Much of the biomechanical changes occur in the pelvis or in adjacent joints. Although there are few kinematic changes in late pregnancy, most of it are related to the angular motion of the pelvis and the hip joint. The result with greater emphasis on studies is the anterior tilt of the pelvis. The position taken by the pelvis in late pregnancy seems to be a consequence of the weight of the uterus, placenta and foetus placed in the anterior zone of the body, and the weaker capacity to produce force by the rectus abdominis. However, the function of this anterior tilt and the increase of the lumbar lordosis is related to the maintenance of the trunk in an upright position (Foti et al., 2000). The decrease in the range of motion of the pelvis in the frontal and transverse planes, suggests that this may be a way to control the angular momentum caused by the increase of the moment of inertia of the trunk in late pregnancy (W. L. Gilleard, 2013). These changes bring consequences for the muscles attached to the pelvis, particularly a greater participation of the abductors and extensors muscles of the hip, which combined with a higher stretch derived from the anterior tilt of the pelvis, will contribute to lower back, pelvis, hip and sacroiliac pain (Foti et al., 2000; Huang et al., 2002). These types of pain are also associated with a decrease in the participation of the knee extensors and ankle plantarflexors (Huang et al., 2002). The changes in angular motion of the ankle may also be associated with other issues of pregnant women, including a decrease of dorsiflexion that is related to pain and higher probability to trip and fall (Hagan & Wong, 2010).

Limitations

The strength of this review is that a systematic methodology was adopted to identify relevant studies on the biomechanics of gait during pregnancy. However, the review has some limitations. Articles published in other languages than those mentioned above may have been excluded. The search was performed only in peer-reviewed published articles since 2000. There is a possibility of missing data published previously or other unpublished data, which were not included in the analysis. The small sample sizes and the different periods of data collection may have introduced some bias in the analysis performed. The lack of studies on this subject as well as the consistency of the outcome measures is a major limitation to perform a meta-analysis. Cautions should be taken when drawings conclusions about gait adaptations throughout pregnancy, due to the limitations mentioned above.

(44)

Conclusions

The evidence from this review suggests biomechanical adaptations of gait throughout pregnancy. Further research is required using common outcome measures and standard follow-up periods of data collection (weeks of gestation and postpartum period). Most of the results presented in this review are consistent between studies. However there is a great scarcity of studies addressing the gait biomechanics of pregnant women in a longitudinal perspective. There is a need to examine the kinematics of the woman closely while walking considering the beginning of pregnancy, in order to confirm the influence of morphological changes in the angular motion of the lower limb segments during the course of pregnancy.

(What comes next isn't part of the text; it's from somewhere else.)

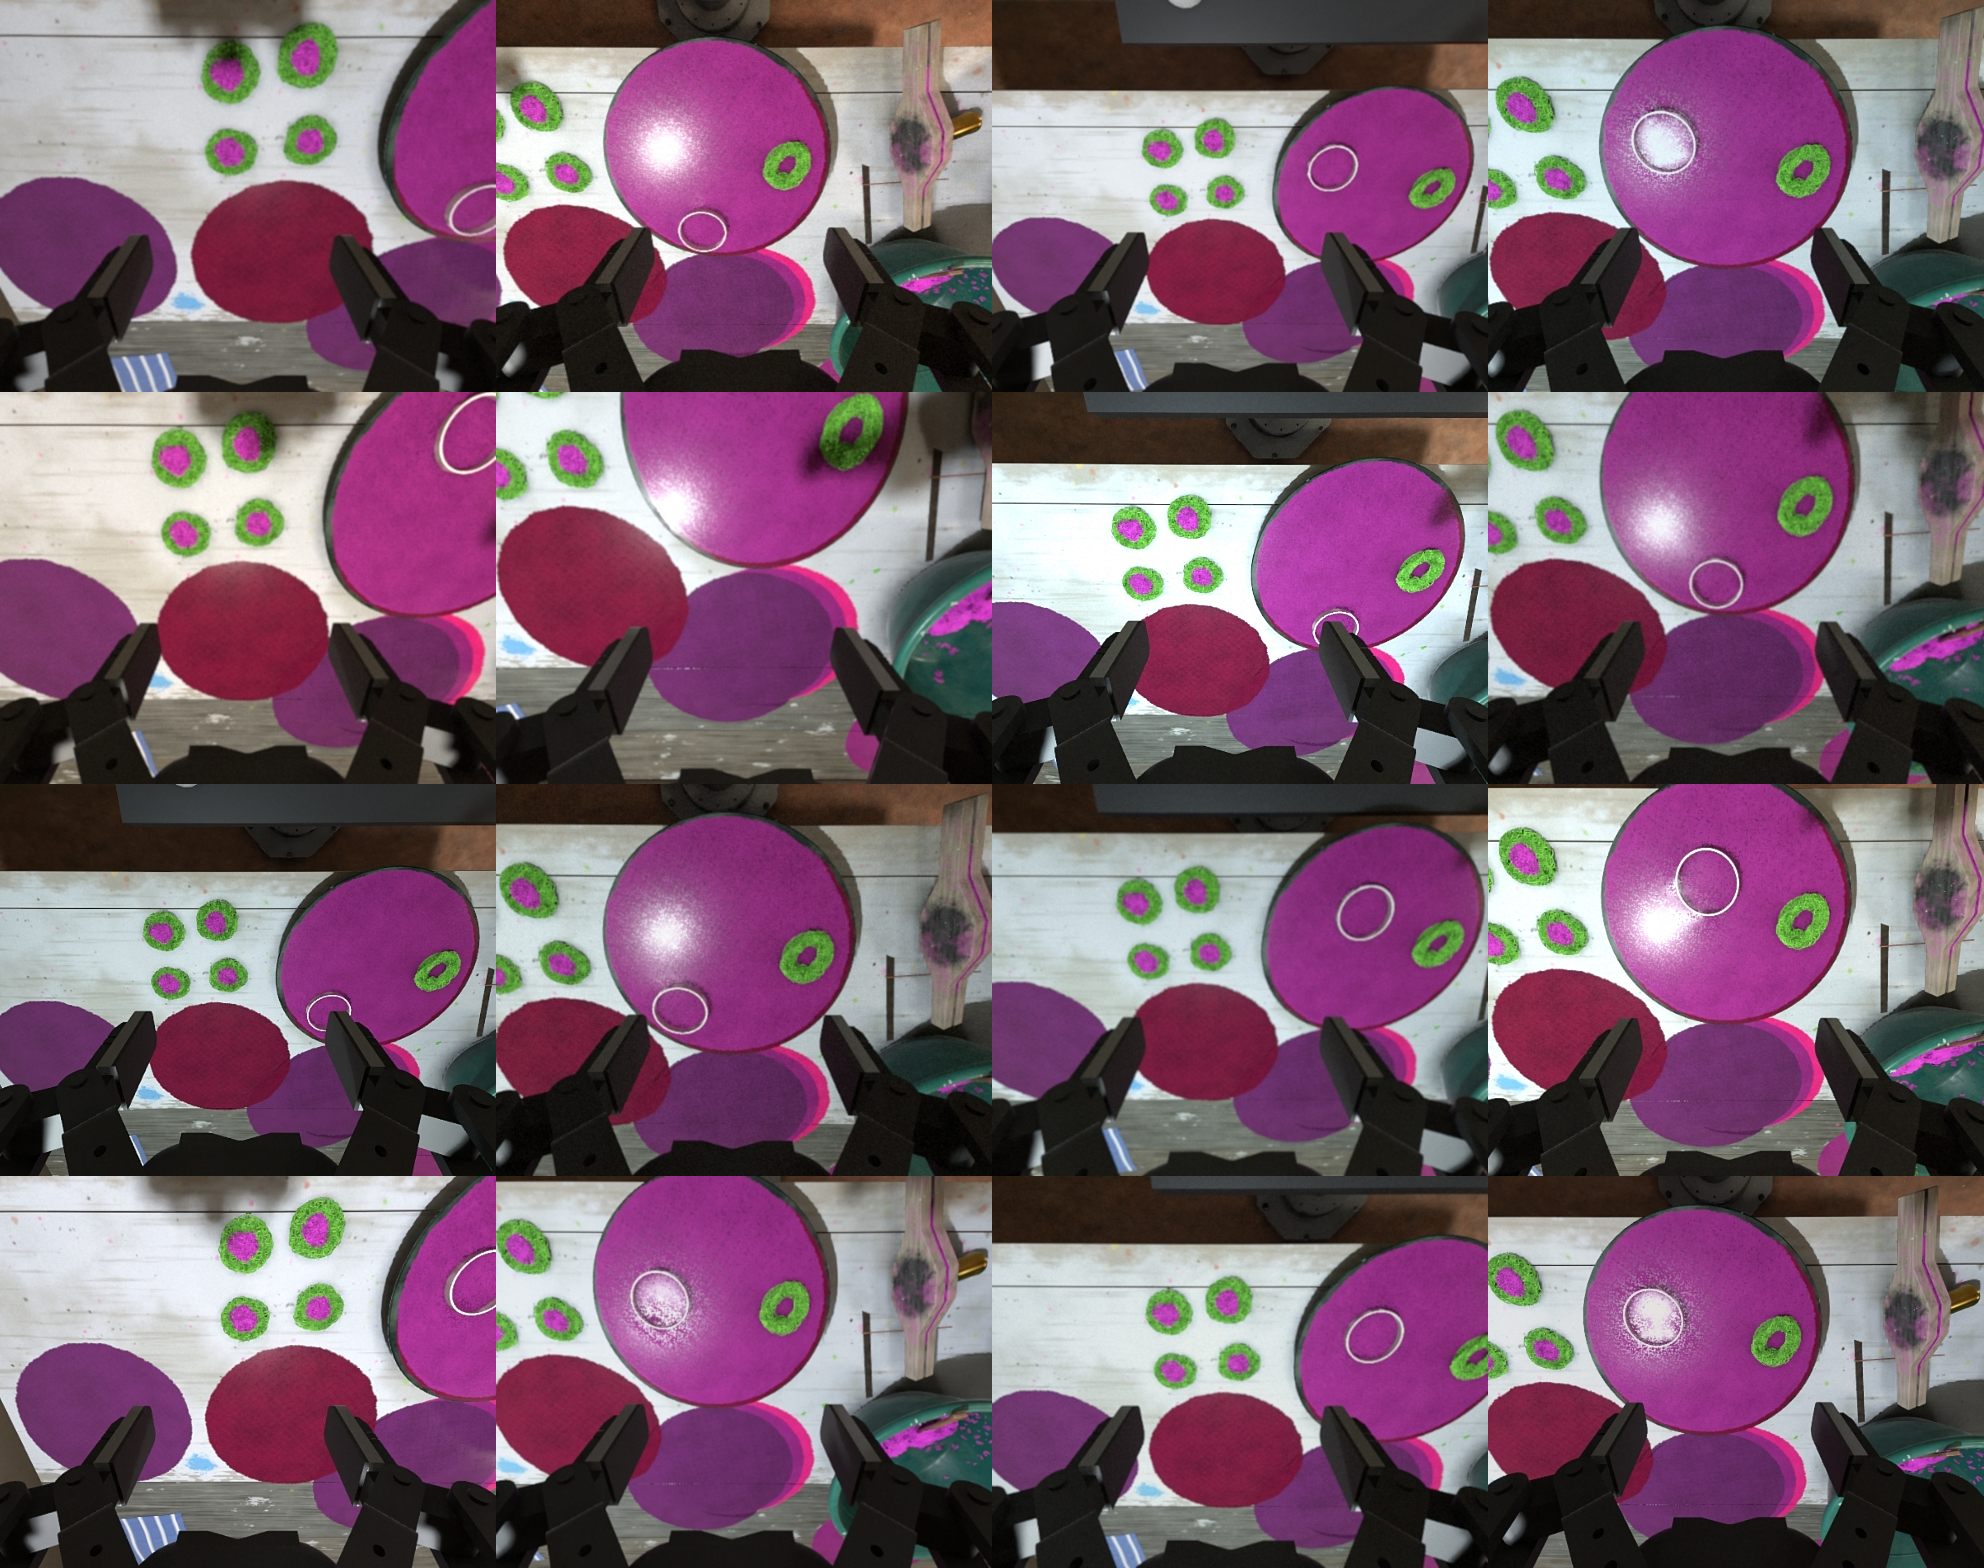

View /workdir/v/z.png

Very few studies analysed the kinetics of gait of pregnant women. Nevertheless, these data are seen as essential to understand the magnitude and implications of changes in the welfare of women. In future research, there must be a special focus on the analysis of moments and joint powers to understand the changes in muscle participation, and if there are changes in the type of contraction during motor tasks.

It is not possible to understand the influence of morphological changes, if body composition and anthropometric variables are not quantified throughout pregnancy. Further research is required to understand to which extent these variables influence the biomechanical parameters.

No studies were found addressing the effects of physical activity, low back and pelvic pain or maternal weight control on the gait biomechanical adaptations of gait throughout pregnancy and postpartum.